Sophie was seen at Kings Mill Hospital on numerous occasions after she had self-harmed by inserting a foreign object into a wound on her leg – but orthopaedic staff made the decision not to take the object out for clinical reasons.

The injury caused by her inserting the object in her leg caused her pain leading to her being unable to walk, and her immobility was part of the reason a blood clot formed that caused her death.

The report says: “I heard evidence that it would have been beneficial in Sophie’s case for there to have been a meeting between Sophie’s psychiatric team and her physical health team at Kings Mill.”

The report explains that Sophie’s mental health team was keen for the foreign object to be removed and were satisfied they could implement a policy to stop Sophie from putting any more objects in there.

Contrastingly, one of the main concerns of the doctors at King’s Mill was that if they took the foreign object out, Sophie would just put something else in the wound instead.

But the teams at Kings Mill and Sherwood Oaks never had a meeting to discuss it.

“There is no mechanism for arranging meetings, or for any liaison between mental and physical teams in such cases,” the report says.

“Similarly, there is no policy or procedure which prompts either team to even consider a meeting or even just picking up the phone for a consult.”

The coroner also voiced her concerns in the report about Nottinghamshire Healthcare’s blood clot risk assessment policy.

Staff at NCHT who appeared as witnesses at the inquest told the coroner they did know of a policy and recognised it as the latest policy when they were shown a version.

But it turned out they were familiar with a previous one – not the most recently updated one, which was published six months ago.

The coroner said she was concerned that staff did “not have a proper working knowledge of the current local policy” and as a result, training around the policy was not “robust” or was”not properly being engaged with” by staff.

The disbanding of NCHT’s Personality Disorder Hub was also raised in the report.

The coroner said that neither a witness who worked within that disbanded hub, nor the witness who was in charge of NCHT’s policy, could explain the service that had replaced the Hub.

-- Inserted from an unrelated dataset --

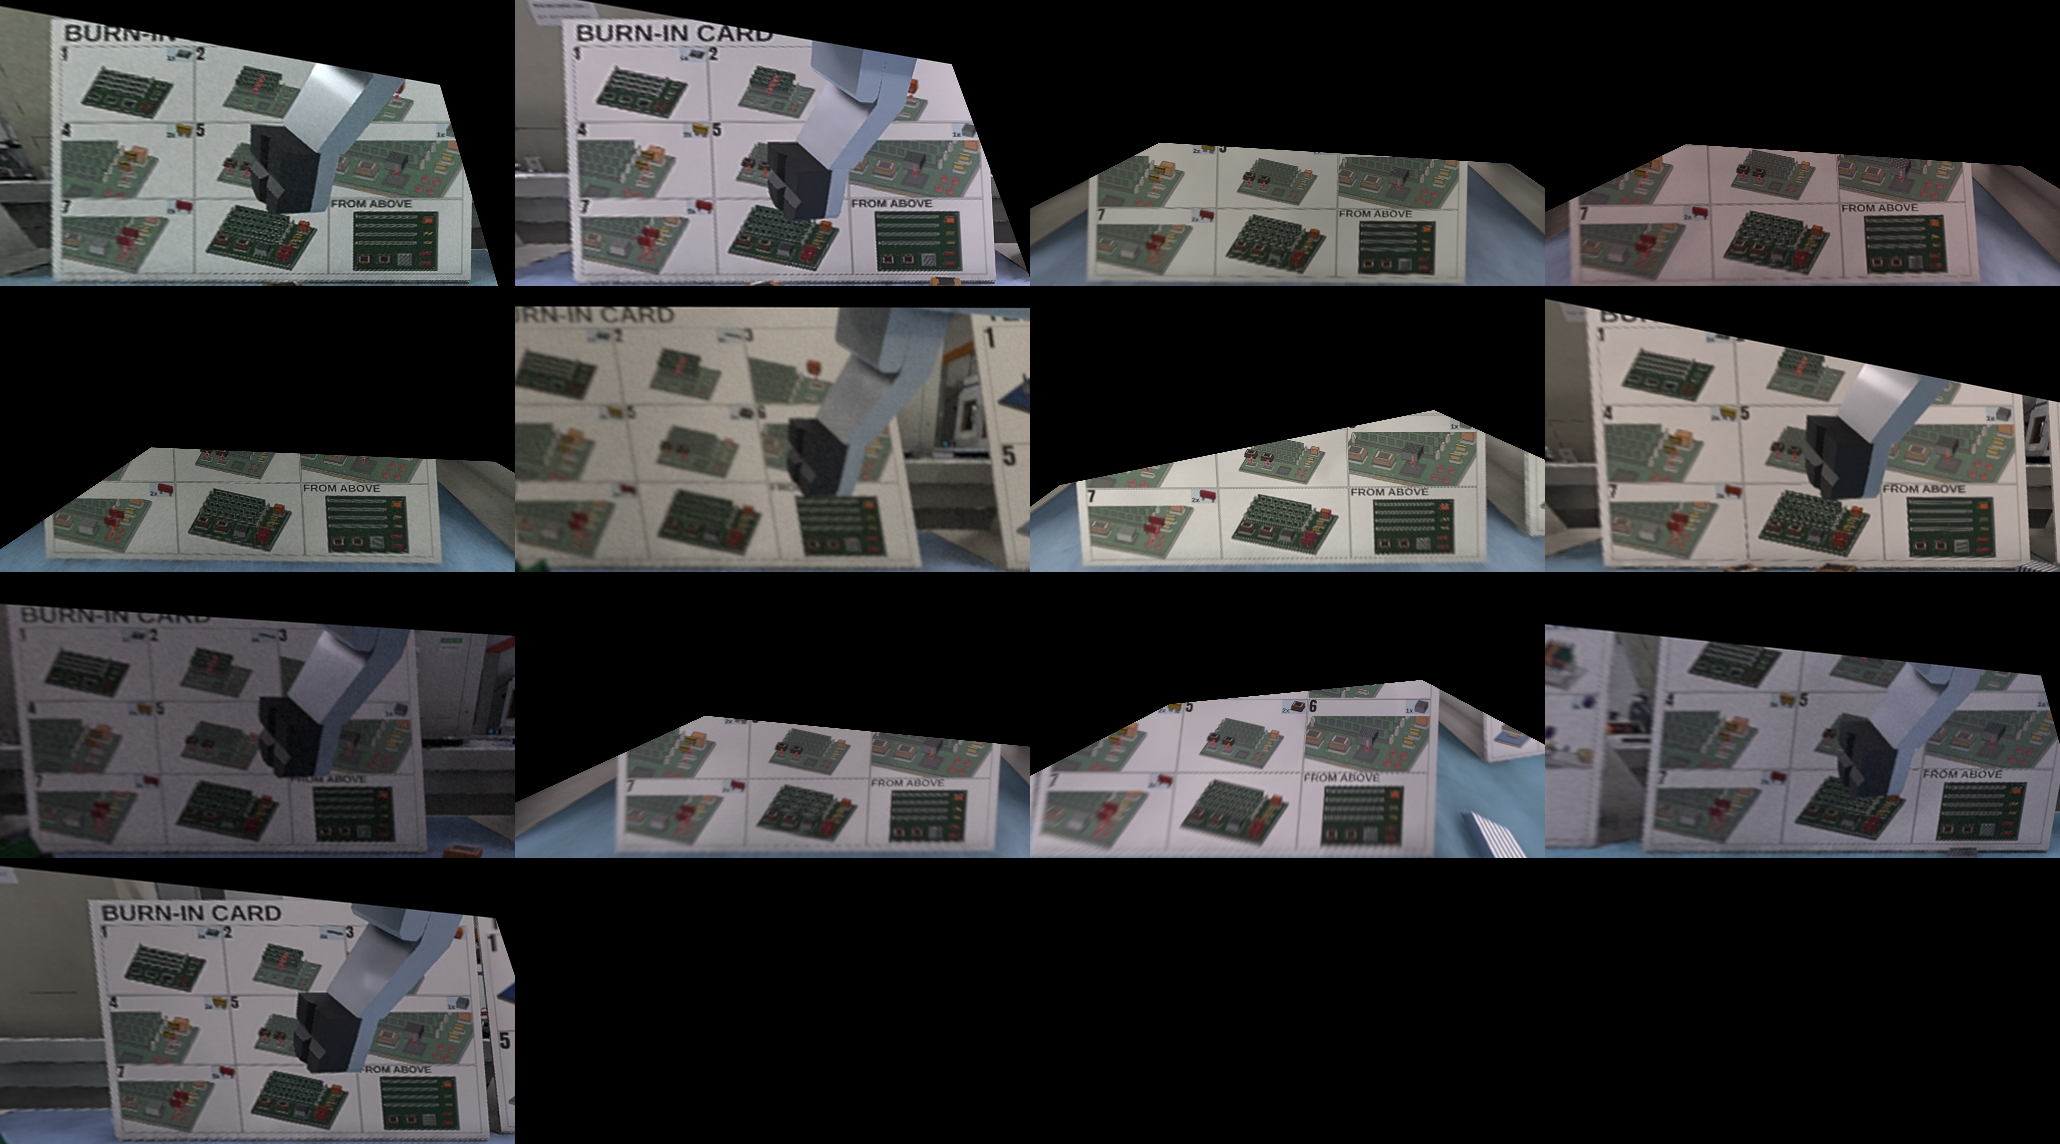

She said: “Given the current inquiry into Mental Health Services in Nottinghamshire, and particularly the care of those patients with personality disorders within the service, I am concerned about the lack of clarity within the Trust as to the current position and level of service available to patients with personality disorders.”

Separately, she also raised an issue with Sherwood Forest Hospital’s foreign object policy, saying its content was “unspecific”, the language used was “vague”, and that it did “not provide clear guidance for medical professionals”.

She called it “not a robust policy in its terms”, and also noted that it does not make any reference at all to the consultation of mental health services – despite the fact that it acknowledges that most cases involving the insertion of a foreign object into a body involved a patient with mental health condition.

The report said: “I am concerned that there is no effective communication of the policy and guidance to Trust staff on this issue.”

On all points except Sherwood Forest Hospital’s foreign object policy, the coroner said that in her opinion, further deaths could occur unless action was taken to change.

As well as being sent to NCHT and Sherwood Forest Hospitals, the report was sent to the Department for Health and Social Care.